Когда ныне Валентин Осипов пытается представить Шолохова врагом Сталина, а Сталина только и думающим, как посадить Шолохова в каталажку, то это общепринятая либерально-хрущевская схема, которую накладывают на сталинские времена. Все там было. И драмы, и аресты, и тихая ненависть. Но было и другое: рост индустриальной мощи страны, победа над мощнейшей фашистской державой, завоевавшей всю Европу, восстановление разрушенного хозяйства, заботы государства о литературе, театре, кино, которые и не снились последние двадцать лет. Шолохов вбирал в себя все: и эти боли, эти страдания своего народа, и эти победы, и эти достижения.
Сталин, конечно, мог уничтожить Шолохова, но он чувствовал его величие, его талант. Ему интересен был его взгляд на народ, на казачество, на нашу историю, и врагом его личным он не был, хотя пытался все время “ставить его на место”. Враги у Шолохова, конечно, были. Он рассказал мне, как еще при живом Горьком, за столом у того, на него долго и пристально глядел всесильный шеф НКВД Ягода, потом протянул рюмку и, как бы приняв решение, сказал: “А все-таки, Миша, ты — контрик”. “Я, вспоминал Михаил Александрович, понял, что надо немедленно куда-то скрываться. Посидел немного — и домой, чтобы собрать пожитки. Вдруг звонок. “Михаил, — говорит Ягода, — надо встретиться”. Я говорю: “Поздно. Далеко ехать”. Он успокоил: “Машина уже внизу стоит”. Привезли меня на улицу Грановского, заходим. В большой комнате стол после гулянки, и на скатерти — остатки закусок. И стоит на открытом уголочке бутылка водки и банка шпрот с одной вилкой рядом. Выходит Ягода, всклокоченный, растрепанный, и говорит: “Очень что-то плохо, Михаил, сегодня. Давай выпьем”. Налил по рюмке. Чокнулись. Выпили. Я ищу глазами, чем бы закусить, а он показывает на шпроты. Вилка одна. Он махнул головой: ешь ты. Взял одну рыбку, еще одну. А он постоял, махнул рукой: “Ну ладно, давай иди”. Для чего звал?

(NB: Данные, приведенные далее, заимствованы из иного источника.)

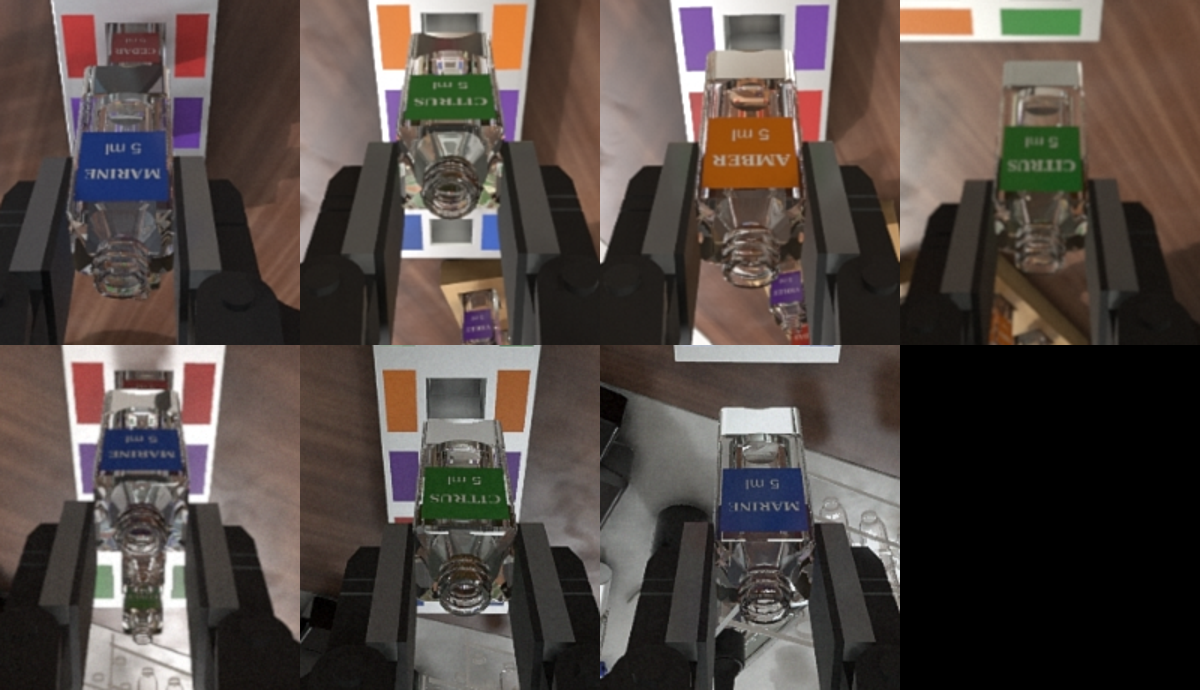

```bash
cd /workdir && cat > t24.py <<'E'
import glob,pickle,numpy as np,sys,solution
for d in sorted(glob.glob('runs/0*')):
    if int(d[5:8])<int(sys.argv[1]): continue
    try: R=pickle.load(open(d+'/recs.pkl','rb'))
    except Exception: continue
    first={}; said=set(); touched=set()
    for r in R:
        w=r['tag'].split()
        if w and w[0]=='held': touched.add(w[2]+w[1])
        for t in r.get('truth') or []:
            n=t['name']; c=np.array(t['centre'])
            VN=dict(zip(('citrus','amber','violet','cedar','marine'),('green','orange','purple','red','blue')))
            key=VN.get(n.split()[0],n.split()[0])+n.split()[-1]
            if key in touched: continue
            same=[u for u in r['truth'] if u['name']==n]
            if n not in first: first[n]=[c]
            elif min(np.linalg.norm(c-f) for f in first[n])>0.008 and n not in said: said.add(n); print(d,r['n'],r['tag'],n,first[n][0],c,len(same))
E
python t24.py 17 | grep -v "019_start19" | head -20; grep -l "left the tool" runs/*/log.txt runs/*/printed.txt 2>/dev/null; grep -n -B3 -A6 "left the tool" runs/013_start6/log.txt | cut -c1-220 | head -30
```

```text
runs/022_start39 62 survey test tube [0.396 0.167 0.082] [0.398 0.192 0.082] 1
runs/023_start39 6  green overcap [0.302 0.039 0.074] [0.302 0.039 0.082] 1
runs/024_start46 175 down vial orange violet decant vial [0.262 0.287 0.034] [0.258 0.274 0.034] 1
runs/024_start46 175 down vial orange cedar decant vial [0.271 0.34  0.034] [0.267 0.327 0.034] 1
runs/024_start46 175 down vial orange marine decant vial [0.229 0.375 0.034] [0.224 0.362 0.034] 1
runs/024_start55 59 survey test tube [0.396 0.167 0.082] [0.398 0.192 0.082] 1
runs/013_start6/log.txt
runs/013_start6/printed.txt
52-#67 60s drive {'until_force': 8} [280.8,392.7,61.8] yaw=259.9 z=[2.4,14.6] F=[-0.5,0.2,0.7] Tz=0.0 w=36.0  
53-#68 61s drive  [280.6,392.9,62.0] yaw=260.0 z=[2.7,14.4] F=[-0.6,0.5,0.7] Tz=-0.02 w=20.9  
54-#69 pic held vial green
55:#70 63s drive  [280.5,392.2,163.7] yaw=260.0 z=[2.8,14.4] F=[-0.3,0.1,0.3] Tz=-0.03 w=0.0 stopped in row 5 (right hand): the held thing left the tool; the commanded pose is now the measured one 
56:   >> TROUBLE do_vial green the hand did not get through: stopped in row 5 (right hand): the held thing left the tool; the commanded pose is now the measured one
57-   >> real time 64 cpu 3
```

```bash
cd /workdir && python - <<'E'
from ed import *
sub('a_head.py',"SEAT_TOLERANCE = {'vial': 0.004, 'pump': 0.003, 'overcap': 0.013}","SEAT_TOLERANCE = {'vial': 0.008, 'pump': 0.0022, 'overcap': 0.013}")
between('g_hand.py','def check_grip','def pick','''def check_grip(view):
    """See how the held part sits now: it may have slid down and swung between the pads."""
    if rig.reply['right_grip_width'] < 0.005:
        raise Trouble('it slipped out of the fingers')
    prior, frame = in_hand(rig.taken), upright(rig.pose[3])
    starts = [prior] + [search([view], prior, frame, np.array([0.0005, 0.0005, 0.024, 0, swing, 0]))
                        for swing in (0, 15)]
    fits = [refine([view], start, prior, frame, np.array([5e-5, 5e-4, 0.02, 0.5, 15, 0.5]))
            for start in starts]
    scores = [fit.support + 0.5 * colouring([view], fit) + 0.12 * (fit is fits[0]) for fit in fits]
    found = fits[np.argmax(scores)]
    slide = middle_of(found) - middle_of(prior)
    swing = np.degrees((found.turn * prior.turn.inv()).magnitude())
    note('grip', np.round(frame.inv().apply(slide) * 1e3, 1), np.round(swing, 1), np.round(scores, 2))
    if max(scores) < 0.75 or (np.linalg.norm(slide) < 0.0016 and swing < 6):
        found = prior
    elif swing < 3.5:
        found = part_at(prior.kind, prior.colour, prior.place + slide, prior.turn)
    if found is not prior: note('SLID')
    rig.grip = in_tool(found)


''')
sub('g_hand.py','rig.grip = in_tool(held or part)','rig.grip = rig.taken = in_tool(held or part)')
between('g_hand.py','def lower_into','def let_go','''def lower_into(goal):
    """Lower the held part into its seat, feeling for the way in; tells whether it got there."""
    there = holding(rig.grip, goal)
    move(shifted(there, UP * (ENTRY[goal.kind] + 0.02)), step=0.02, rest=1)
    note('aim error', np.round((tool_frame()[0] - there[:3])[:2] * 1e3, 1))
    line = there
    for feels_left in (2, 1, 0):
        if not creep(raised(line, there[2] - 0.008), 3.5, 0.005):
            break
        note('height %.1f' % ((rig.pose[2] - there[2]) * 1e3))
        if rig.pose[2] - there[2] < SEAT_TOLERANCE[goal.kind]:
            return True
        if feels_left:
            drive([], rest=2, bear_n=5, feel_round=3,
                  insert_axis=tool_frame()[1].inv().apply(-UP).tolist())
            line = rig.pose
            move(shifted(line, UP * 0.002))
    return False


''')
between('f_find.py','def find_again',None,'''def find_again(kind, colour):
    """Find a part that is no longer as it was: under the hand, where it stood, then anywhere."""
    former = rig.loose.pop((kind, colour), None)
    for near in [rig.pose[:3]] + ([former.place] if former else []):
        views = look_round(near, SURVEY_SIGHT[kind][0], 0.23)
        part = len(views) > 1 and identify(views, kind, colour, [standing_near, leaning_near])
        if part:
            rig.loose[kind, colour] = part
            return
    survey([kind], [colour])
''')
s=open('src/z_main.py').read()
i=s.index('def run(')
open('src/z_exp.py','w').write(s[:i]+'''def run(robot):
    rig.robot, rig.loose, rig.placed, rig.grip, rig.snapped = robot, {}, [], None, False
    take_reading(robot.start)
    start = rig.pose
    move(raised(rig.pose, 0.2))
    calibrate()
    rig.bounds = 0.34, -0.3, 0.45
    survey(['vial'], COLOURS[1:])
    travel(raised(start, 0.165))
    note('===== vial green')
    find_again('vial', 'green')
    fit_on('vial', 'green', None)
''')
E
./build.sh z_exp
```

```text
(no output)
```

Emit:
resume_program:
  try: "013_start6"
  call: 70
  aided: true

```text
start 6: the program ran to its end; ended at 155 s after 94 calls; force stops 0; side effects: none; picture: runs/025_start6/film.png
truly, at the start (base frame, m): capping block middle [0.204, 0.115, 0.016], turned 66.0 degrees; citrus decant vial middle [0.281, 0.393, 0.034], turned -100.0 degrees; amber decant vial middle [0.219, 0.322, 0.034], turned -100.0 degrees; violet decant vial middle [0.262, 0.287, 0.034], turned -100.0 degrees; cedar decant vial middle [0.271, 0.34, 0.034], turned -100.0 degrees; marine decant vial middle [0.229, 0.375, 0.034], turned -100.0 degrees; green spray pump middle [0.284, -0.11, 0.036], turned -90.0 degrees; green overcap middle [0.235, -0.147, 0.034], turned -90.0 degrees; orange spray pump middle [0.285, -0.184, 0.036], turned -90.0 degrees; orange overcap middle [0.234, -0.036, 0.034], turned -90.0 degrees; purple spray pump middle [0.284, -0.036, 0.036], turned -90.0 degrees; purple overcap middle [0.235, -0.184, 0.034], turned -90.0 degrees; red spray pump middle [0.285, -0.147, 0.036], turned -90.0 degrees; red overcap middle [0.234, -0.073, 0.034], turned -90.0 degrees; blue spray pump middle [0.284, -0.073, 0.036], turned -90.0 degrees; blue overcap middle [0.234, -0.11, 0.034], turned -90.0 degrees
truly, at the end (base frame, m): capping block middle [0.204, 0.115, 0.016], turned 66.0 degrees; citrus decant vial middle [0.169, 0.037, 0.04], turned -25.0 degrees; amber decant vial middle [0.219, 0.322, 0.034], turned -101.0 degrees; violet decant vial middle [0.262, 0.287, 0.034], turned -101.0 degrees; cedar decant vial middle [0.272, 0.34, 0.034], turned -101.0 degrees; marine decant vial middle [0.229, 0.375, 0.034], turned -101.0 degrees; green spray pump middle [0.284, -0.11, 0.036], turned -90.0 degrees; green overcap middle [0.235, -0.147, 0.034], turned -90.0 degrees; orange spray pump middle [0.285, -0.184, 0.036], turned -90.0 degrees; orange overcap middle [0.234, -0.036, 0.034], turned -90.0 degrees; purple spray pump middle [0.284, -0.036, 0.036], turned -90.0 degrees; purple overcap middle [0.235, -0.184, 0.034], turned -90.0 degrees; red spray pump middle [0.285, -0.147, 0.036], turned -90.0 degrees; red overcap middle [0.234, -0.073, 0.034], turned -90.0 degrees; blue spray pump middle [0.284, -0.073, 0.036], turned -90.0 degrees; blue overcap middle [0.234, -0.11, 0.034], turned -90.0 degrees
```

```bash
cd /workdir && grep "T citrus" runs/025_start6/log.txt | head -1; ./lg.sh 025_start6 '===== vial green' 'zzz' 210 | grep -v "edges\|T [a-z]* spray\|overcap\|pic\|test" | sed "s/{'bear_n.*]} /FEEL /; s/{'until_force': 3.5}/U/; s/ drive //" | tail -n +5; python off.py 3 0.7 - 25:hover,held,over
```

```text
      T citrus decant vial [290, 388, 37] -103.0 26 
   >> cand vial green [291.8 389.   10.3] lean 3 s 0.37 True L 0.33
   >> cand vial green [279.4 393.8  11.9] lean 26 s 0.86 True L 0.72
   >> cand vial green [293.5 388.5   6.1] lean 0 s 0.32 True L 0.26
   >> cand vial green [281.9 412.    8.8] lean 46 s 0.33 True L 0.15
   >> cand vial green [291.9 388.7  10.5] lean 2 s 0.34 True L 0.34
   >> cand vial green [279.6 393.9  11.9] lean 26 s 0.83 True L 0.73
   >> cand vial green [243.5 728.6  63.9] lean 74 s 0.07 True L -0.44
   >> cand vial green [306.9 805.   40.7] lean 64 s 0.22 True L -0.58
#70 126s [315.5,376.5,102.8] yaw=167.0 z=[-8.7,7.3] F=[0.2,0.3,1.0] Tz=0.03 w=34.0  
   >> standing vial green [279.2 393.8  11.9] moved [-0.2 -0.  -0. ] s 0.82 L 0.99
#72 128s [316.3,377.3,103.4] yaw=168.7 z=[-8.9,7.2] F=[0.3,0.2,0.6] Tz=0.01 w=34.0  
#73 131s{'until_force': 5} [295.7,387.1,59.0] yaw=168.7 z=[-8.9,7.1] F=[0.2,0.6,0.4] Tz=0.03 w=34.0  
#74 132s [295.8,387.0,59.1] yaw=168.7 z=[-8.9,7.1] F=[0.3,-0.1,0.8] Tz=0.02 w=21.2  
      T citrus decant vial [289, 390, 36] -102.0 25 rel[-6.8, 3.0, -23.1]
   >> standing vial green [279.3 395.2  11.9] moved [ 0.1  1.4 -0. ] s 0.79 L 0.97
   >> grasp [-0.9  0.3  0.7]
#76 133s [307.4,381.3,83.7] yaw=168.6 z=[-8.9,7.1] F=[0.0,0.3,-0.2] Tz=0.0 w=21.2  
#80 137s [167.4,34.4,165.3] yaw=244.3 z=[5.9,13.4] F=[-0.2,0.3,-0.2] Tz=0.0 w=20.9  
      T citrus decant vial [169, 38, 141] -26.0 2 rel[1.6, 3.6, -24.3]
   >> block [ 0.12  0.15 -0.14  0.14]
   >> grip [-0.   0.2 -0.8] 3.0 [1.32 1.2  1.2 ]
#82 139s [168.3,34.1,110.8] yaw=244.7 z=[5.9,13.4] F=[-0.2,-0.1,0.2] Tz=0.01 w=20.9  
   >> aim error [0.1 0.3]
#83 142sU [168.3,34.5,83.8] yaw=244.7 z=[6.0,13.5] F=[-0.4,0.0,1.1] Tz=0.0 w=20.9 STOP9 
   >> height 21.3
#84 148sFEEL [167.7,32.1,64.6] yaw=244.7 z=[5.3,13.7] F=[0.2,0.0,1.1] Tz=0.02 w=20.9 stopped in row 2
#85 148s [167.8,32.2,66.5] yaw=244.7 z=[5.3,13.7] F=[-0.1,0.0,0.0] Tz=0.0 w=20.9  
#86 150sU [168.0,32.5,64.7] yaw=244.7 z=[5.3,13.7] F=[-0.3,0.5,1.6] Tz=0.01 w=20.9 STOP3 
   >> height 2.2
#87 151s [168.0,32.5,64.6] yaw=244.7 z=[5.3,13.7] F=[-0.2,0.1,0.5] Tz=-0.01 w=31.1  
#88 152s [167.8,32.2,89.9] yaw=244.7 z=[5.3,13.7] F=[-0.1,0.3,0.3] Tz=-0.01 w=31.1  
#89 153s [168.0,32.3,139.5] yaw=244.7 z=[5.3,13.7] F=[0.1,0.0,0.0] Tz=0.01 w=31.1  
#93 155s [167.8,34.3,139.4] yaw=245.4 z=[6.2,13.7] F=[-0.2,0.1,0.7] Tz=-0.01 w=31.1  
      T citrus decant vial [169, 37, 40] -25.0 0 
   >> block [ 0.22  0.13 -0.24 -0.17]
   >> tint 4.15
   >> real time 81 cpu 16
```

Меня отвезли домой, и начались дикие рези в желудке. Что делать? Звонок: Ягода! “Ты там как?” — “Резь в желудке”. — “Ну ладно, сейчас будет машина, и отвезут в мою поликлинику. Спускайся”. Я выхожу, а эти вроде бы и не уезжали. Отвезли в поликлинику. Санитары подняли меня на носилках. Вышли трое в белых халатах. Двое встали передо мной, пощупали живот: “Аппендицит! Будем делать операцию, и срочно!” А за их спиной стоит женщина и качает головой: “Не надо!” Я понял, что это ангел кивнул головой. Они ушли, а я сполз с кровати, выбрался на улицу, два пальца в рот, по-казачьи. Добрался до друга, прополоскал водкой желудок и утром уполз в Вешенскую”.
…Я приехал к нему со своей надвигающейся бедой. Он спустился в свой небольшой кабинетик для встреч. Мне особенно нравился там бронзовый бюст Александра Суворова, чем-то неуловимо напоминавший Шолохова.
Мы поговорили об общем деле, о том, как извращают классику в кино и театре, о том, что крестьяне теряют интерес к труду на земле.
— Независимый крестьянин — это ведь тот, у которого все есть. В доме, сарае, погребе. А когда он ждет, что в сельпо привезут, он — комбед. Все будет думать, что можно стянуть.